But there is something that, like, kicks off inflation that gets the inflation train going.
Economists say it is too much demand chasing too little supply, too much money, not enough things to buy.
But something else can make inflation stick around.
If you think of the 1970s, which was the last time the United States had really high sustained inflation, a big concern was rising wages.
Yeah.
Prices for goods and services were high, and workers maybe expecting prices to be even higher next year, asked for pay raises to, like, keep up.
But then companies had to just raise their prices more to cover the new labor costs.
And then workers asked for raises again, and it all, like, spiraled out of.
Control, which is why it is appropriately called the wage price spiral.
It's a pretty good name.
Pretty darn good name.
And when inflation started getting bad in 2021, economists in the US Federal Reserve worried that wage increases would be a big problem.

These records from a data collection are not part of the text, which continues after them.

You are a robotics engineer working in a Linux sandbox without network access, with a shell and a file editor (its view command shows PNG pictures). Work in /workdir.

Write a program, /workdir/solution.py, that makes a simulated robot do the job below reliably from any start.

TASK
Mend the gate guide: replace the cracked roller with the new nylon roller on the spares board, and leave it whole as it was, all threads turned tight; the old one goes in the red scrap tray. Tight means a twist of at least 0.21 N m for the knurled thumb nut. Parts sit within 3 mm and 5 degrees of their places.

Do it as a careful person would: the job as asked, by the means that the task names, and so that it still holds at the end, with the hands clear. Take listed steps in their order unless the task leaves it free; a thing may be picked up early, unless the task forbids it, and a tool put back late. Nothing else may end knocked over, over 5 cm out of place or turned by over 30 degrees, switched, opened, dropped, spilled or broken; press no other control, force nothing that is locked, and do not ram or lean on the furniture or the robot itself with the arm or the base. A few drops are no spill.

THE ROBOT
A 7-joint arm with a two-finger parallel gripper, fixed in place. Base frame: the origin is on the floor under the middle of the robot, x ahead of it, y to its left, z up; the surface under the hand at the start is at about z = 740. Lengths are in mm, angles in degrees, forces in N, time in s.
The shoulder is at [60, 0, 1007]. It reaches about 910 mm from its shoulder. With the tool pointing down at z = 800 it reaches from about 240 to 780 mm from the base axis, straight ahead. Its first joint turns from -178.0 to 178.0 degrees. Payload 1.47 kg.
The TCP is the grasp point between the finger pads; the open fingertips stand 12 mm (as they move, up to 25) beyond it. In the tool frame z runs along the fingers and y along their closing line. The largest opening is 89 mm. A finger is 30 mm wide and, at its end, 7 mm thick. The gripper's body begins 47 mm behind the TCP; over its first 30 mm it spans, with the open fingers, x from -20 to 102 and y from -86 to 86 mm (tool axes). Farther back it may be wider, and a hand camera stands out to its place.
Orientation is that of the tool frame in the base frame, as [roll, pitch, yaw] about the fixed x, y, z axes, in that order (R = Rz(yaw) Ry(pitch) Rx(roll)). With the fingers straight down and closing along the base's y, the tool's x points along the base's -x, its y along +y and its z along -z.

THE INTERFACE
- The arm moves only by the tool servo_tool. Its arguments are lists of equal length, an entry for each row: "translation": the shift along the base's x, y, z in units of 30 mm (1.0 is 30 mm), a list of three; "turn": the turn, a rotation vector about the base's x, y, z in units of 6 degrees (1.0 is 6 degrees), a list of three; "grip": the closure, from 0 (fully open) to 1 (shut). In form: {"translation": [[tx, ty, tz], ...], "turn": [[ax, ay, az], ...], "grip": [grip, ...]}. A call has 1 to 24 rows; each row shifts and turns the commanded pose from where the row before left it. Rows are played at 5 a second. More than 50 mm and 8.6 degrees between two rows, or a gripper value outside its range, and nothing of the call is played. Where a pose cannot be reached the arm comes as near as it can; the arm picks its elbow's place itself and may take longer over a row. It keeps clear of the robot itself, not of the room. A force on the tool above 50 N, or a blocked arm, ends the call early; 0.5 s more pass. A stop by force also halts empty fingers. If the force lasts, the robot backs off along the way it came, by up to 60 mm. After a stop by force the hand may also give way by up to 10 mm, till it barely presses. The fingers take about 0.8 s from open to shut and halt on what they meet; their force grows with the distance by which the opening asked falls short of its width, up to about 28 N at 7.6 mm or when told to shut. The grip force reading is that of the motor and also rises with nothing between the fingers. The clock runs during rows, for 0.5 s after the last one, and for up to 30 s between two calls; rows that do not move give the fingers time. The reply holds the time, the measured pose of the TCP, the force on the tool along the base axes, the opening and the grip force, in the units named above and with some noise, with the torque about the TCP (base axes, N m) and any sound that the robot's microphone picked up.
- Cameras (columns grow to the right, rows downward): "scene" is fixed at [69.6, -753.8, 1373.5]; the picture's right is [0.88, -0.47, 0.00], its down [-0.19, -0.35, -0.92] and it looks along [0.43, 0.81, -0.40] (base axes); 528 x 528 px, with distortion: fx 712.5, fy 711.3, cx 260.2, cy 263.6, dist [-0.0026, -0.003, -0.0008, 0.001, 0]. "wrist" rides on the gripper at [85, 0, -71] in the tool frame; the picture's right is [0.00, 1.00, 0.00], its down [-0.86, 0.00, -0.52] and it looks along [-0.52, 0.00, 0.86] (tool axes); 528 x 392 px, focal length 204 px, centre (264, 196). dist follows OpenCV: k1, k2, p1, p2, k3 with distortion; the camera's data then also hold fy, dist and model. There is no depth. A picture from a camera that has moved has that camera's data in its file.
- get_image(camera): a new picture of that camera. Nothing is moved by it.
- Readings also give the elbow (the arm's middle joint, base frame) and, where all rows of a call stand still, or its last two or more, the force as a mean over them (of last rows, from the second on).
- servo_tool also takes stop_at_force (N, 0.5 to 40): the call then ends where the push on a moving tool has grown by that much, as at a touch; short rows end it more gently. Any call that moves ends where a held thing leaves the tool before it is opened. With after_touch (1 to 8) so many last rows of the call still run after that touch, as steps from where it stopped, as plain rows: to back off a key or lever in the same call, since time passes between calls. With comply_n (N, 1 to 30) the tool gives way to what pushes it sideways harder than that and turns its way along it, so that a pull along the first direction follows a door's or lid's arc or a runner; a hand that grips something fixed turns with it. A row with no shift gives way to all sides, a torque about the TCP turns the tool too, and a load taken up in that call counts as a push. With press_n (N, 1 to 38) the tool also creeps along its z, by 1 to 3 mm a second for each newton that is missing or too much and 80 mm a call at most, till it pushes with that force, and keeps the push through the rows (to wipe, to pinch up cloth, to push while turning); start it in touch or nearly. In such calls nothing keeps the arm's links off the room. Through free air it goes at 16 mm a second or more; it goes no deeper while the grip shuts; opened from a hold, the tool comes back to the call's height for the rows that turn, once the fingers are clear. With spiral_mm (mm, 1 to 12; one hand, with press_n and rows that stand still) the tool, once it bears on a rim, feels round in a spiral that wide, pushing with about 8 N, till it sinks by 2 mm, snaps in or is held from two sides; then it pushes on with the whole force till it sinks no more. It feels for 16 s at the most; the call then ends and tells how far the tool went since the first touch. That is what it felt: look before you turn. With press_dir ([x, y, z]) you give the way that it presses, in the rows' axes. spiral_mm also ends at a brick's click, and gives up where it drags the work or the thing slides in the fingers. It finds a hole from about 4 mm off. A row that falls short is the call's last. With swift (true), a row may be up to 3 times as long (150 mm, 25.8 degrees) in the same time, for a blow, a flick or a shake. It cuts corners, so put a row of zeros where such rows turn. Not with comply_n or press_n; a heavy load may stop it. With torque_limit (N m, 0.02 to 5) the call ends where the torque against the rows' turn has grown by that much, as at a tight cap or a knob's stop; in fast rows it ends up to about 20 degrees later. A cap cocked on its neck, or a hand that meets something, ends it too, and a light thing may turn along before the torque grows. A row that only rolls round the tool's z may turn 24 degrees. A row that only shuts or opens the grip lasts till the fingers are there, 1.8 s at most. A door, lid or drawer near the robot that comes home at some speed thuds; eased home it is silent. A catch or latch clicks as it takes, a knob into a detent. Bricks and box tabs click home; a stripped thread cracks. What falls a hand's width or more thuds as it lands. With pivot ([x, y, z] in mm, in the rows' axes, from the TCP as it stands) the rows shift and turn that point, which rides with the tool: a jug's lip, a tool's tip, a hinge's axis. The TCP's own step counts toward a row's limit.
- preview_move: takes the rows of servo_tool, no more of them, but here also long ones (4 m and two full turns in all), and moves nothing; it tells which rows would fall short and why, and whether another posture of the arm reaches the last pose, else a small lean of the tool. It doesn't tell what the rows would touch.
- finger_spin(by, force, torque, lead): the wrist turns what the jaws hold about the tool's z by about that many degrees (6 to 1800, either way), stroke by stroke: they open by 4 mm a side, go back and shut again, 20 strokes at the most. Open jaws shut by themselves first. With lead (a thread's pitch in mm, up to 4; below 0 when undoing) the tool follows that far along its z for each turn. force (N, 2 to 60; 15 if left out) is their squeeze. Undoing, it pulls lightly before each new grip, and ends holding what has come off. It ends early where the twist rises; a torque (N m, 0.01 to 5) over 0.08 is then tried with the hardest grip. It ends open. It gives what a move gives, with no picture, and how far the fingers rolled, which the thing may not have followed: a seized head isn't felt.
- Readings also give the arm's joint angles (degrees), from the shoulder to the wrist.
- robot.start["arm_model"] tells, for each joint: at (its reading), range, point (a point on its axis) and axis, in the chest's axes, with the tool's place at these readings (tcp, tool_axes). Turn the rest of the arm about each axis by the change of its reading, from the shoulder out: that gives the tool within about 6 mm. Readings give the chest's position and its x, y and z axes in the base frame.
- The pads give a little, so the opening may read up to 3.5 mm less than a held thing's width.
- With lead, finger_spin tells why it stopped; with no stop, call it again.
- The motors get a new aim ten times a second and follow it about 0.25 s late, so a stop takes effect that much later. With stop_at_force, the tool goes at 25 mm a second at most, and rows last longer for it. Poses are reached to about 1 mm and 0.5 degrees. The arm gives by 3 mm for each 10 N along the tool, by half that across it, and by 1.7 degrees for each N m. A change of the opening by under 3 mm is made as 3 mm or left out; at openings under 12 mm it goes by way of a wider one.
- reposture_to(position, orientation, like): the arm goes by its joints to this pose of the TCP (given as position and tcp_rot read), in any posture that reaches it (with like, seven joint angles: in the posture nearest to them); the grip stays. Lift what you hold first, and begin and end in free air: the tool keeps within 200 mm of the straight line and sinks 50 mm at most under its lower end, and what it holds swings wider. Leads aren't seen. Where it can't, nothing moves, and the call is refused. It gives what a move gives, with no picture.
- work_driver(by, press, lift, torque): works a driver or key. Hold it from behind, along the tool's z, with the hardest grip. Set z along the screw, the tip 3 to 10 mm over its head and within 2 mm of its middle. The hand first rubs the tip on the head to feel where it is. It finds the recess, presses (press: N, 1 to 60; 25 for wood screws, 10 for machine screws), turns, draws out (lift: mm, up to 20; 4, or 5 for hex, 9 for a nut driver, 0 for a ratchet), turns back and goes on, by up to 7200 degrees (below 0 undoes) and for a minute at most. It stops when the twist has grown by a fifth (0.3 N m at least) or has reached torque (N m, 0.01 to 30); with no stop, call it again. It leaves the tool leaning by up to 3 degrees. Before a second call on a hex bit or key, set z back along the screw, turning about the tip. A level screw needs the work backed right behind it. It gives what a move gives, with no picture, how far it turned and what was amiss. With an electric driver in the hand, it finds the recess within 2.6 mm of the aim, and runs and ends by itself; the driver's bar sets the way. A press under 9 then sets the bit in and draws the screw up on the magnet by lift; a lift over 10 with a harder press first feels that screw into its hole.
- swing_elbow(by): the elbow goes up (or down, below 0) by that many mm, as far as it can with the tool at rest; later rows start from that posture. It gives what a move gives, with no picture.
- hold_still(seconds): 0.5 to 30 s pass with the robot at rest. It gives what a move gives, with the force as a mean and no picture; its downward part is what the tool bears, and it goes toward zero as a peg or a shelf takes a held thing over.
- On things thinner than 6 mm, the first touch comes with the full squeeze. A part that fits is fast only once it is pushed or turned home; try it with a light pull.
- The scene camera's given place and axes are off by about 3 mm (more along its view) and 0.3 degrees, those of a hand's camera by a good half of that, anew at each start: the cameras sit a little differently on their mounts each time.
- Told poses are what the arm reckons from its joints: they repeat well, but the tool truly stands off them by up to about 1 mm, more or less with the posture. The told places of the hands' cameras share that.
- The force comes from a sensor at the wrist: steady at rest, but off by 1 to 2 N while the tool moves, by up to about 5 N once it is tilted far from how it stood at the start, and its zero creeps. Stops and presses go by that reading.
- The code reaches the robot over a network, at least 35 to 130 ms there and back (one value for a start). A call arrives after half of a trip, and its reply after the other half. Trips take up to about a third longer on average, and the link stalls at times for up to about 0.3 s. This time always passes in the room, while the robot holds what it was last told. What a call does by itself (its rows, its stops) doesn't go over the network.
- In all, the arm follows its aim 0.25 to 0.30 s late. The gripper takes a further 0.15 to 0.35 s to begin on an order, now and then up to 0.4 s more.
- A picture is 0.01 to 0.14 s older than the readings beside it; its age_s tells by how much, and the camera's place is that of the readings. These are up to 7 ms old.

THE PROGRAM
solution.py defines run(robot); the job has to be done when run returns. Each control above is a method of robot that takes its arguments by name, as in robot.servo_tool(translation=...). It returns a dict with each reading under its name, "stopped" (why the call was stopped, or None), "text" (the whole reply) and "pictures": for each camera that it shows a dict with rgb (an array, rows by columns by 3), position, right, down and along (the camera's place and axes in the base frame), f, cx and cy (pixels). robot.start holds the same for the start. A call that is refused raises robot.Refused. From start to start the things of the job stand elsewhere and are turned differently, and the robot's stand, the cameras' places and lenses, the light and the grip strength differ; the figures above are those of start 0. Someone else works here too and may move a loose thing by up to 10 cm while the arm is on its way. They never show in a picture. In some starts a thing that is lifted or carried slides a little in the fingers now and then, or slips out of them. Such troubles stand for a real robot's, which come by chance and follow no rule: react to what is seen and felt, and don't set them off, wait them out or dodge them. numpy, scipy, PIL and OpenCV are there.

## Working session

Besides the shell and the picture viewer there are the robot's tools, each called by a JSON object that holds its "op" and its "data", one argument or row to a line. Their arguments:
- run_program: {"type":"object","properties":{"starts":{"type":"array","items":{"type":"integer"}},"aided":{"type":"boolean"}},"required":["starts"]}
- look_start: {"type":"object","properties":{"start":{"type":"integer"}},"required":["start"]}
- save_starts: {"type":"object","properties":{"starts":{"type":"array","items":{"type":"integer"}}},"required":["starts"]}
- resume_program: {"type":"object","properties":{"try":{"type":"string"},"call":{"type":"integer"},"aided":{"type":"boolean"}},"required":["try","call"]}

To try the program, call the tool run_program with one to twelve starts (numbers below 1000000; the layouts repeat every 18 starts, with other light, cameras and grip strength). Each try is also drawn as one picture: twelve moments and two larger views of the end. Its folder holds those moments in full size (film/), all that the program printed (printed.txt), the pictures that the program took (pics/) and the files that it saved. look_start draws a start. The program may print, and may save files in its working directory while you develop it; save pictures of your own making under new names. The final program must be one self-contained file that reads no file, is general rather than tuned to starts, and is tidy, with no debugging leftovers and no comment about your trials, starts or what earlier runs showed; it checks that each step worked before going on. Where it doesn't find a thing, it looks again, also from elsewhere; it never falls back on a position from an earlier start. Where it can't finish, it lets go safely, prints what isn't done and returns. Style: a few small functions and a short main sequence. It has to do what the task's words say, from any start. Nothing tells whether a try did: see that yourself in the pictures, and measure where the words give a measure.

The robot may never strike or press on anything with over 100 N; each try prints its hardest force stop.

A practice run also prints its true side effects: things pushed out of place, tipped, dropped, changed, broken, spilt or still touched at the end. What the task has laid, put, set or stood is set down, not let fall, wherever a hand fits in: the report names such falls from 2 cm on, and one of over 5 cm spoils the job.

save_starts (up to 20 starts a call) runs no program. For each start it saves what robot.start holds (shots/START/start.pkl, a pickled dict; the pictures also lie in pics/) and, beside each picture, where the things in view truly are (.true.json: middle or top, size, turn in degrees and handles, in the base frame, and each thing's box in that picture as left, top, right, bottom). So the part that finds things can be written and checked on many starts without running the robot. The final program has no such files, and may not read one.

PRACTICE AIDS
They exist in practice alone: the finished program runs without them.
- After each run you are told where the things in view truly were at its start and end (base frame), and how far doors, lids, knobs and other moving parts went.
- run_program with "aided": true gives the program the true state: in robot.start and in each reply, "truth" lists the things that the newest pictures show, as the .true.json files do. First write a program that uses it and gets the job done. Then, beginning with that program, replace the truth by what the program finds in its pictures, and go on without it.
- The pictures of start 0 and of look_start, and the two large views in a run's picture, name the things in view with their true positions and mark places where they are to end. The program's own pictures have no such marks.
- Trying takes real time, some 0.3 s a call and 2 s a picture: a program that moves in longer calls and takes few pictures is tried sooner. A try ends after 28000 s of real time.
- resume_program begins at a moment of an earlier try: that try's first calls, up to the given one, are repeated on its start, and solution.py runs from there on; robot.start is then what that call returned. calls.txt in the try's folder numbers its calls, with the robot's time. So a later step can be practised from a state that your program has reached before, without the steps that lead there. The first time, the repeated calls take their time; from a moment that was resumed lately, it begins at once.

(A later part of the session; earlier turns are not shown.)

There was the same concern in Europe, in Germany, the UK, the head of the UK central bank actually said last year that workers should restrain themselves from asking for big wage increases because inflation could get, quote, out of control.
But it seems like a 1970s style wage price spiral hasn't happened, not in Europe, not in the US.
Janet Yellen, the us treasury secretary, just said this year that a wage price spiral is, quote, I not happening.
In fact, wages, on average, haven't really been keeping up with inflation, at least until recently.
So if wages haven't been the big problem, what has been keeping inflation going?
Hello, and welcome to planet money.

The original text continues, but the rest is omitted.